Edible Wild Plants for Zone 5:
- Canadian Violet and other violet species
- Ostrich Fern- the young fronds (fiddleheads as they are called) are edible and so cute!
- Ramps-(wild leeks)
- Lamb’s Quarters
- Wood Sorrel
- Wild Strawberry-harvest in early June
- Mayapple-The fruit is hidden under the large leaves. It turns yellow after the dieback of the leaves. Don’t eat this if it is not fully ripe.
- Purslane
- American Elderberry (Sambus Variety)- two plants are required for pollination
- Black Huckleberry
- Common Blackberry, raspberry and mulberry
- Gooseberry
- Paw Paw
These items are good for chopping and dropping:
- Alfalfa
- Artichoke
- Borage
- Buckwheat-(your chickens will love this one as well)
- Comfrey
- Laburnhum (or Golden Chain)

- Nasturtium-although, I also read these will take over if you don’t chop them before they are done flowering. You may not want to plant this if you don’t have a huge area.
- Rhubarb-We have this and need to divide it anyway in the spring
Now, you don’t have to plant a big bunch of plants all in one year. You can slowly add in layers year after year. Especially if you are just planting the top layer(large trees which are called the Canopy). It is recommended that you wait a year until the large trees are used to the area.
Ours have been there since before I got married to my husband over a year and a half ago. So our fruit trees are well established, and the two tall trees that surround it have been there longer than that.
So, we already have our Canopy and fruit trees. We also planted some mint last summer and moved some of our native grasses close by. This spring and summer will be all about the bottom 5 layers for us. I want to design where we will plant everything.
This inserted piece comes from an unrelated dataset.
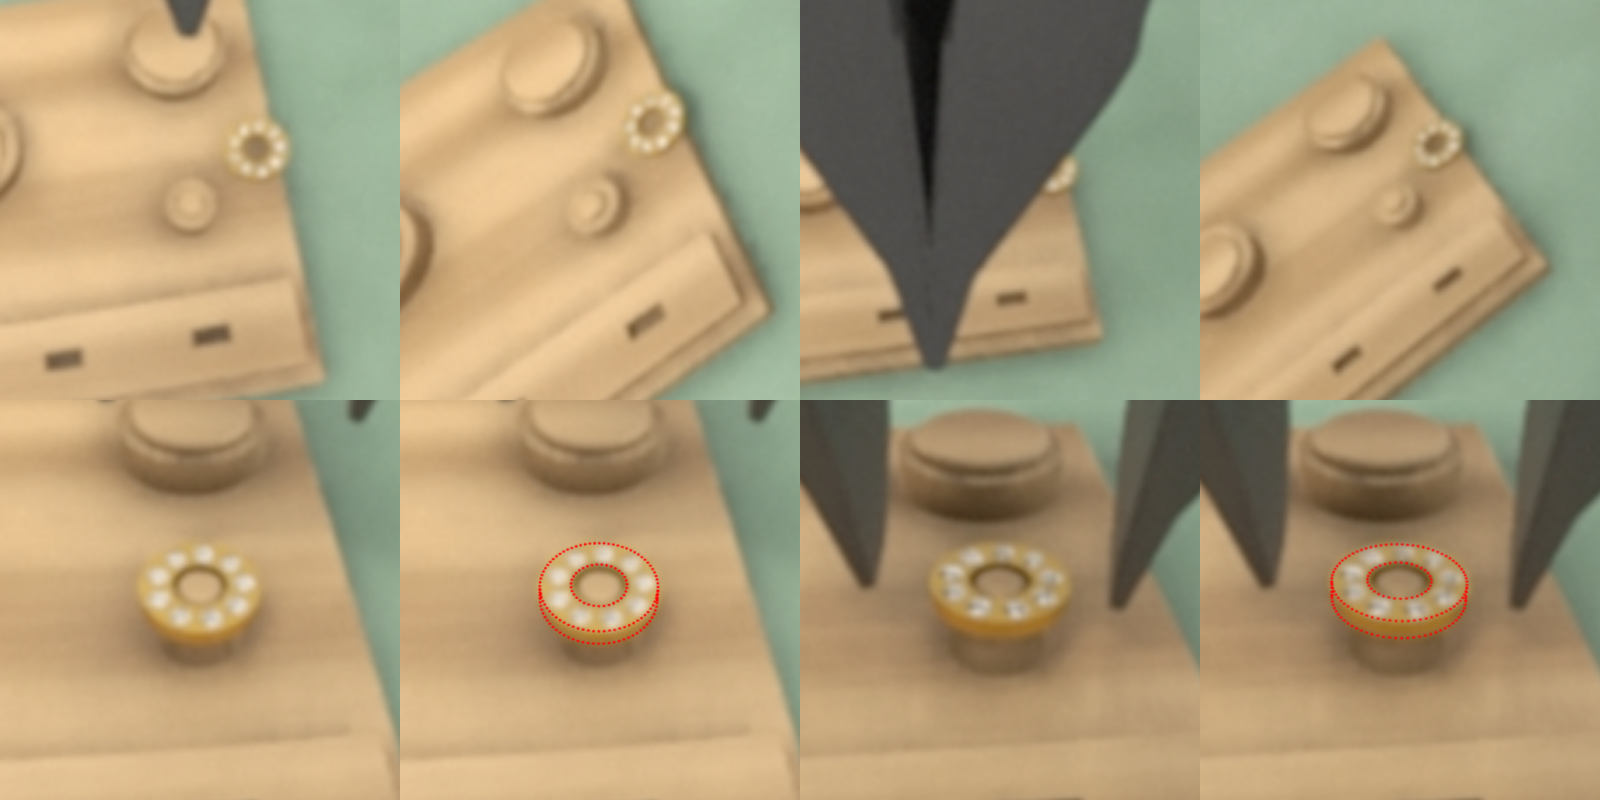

Design Food Forest Into Zones
One concept of how to plan out the food forest is to use zones. Such as which produce will you use quite often? Then plan that close to your house, such as chives and strawberries. Which won’t you need to harvest as often? Such as Rhubarb and Artichokes. So plant those plants a little further away from the house.
Another idea is to plant hardy ones before you begin to plant delicate ones. Skip layers. Come back next year and plant some more layers.
Sketch out your food forest layout, just a rough draft. Plan now, because you won’t have to rearrange it later if you do the hard work first. That is the point of the forest. Plant it and forget it.
For a more detailed idea of how to start a food forest go here.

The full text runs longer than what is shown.